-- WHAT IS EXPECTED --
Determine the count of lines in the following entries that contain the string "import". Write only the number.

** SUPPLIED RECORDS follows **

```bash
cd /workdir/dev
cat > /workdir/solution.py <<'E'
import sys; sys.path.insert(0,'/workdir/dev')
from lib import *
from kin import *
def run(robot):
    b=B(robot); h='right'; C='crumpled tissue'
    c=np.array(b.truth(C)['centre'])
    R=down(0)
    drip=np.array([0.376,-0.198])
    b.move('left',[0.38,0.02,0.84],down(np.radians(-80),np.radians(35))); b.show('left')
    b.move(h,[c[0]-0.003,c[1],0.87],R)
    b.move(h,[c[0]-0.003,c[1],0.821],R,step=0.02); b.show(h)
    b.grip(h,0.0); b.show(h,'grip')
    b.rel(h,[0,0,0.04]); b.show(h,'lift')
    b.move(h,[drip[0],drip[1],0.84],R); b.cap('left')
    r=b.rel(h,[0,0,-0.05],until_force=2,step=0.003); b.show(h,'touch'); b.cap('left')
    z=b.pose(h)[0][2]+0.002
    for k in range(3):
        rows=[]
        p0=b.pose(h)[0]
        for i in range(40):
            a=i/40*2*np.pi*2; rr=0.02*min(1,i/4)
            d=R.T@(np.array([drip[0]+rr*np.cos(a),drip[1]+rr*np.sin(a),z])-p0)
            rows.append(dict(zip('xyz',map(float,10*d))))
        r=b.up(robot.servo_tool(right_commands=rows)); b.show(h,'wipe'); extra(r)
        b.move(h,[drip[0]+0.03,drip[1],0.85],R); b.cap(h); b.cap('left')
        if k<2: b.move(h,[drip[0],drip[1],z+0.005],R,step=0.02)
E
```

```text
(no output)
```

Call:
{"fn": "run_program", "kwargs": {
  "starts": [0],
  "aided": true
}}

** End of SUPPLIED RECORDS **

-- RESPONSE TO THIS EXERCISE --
3